4. Receber instruções ou respostas de um cúmplice fora da sala, que envia as informações para o telemóvel emparelhado.
5. Usar a câmara (se disponível e discretamente activada) para capturar uma pergunta e usar uma IA para a resolver.
Perante este cenário, as preocupações dos educadores e das autoridades são palpáveis. O desafio é como fiscalizar dispositivos que se assemelham a óculos comuns. Proibir todos os óculos na sala de exame é uma opção drástica e potencialmente discriminatória para quem deles necessita por razões de visão. Desenvolver métodos de detecção discretos e eficazes é complexo e caro. “Estamos numa corrida contra a tecnologia”, comentou um director de escola secundária num fórum online, discutindo o tema. “Mal implementamos uma regra, aparece um novo gadget que a contorna.”
Os desenvolvimentos nesta área apontam para uma necessidade urgente de repensar os formatos de avaliação. Exames baseados puramente na memorização e na reprodução de informação tornam-se cada vez mais vulneráveis. Há uma pressão crescente para se focarem em competências que a IA e o acesso rápido à informação ainda não conseguem replicar facilmente: pensamento crítico, análise, criatividade, resolução de problemas complexos e aplicação de conhecimentos em contextos novos. Algumas instituições já ponderam ou estão a implementar exames orais, projectos práticos, avaliações contínuas ou testes que permitem consulta mas exigem análise e síntese profunda.

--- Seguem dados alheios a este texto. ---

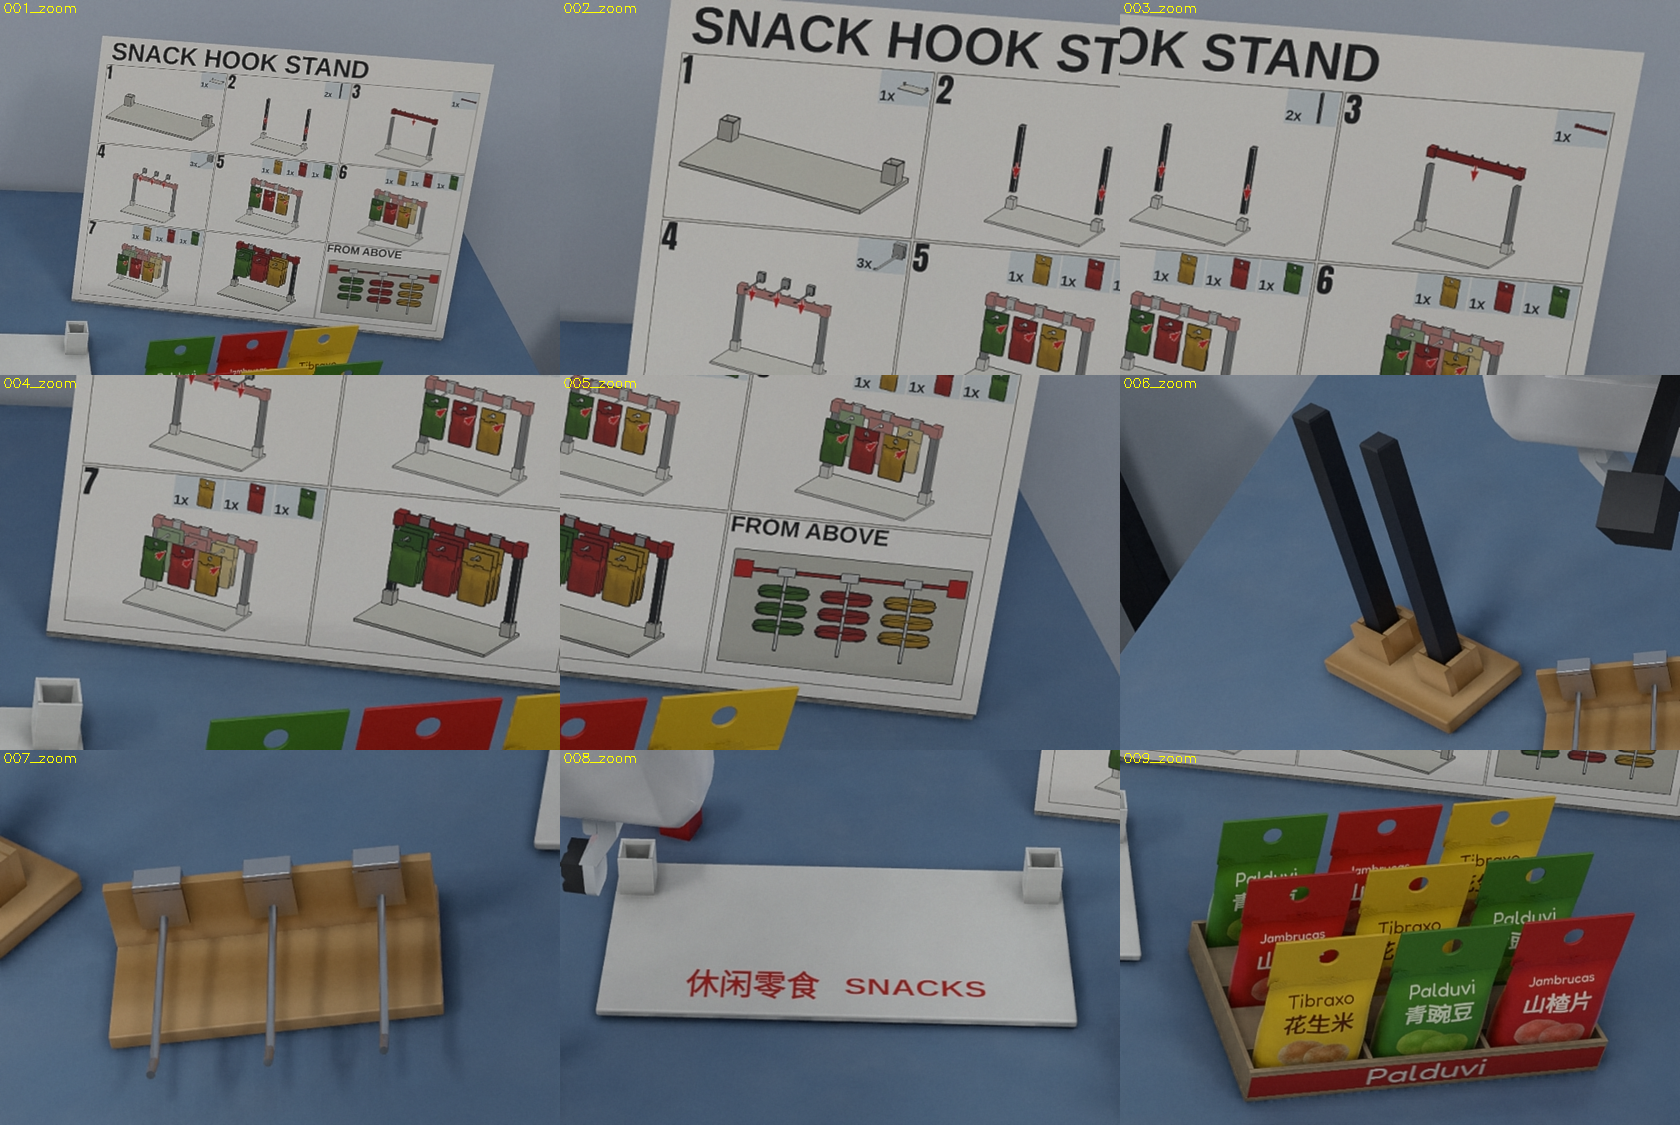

A proliferação de dispositivos “wearables” com capacidades de IA, incluindo os óculos inteligentes, representa um ponto de viragem para o sistema educativo. A facilidade com que podem facilitar o acesso não autorizado a informação durante avaliações exige uma resposta concertada. O futuro da educação e dos processos de exame dependerá da capacidade das instituições de se adaptarem, encontrando formas de avaliar genuinamente a compreensão e as competências dos alunos num mundo onde a informação está, literalmente, ao alcance dos olhos.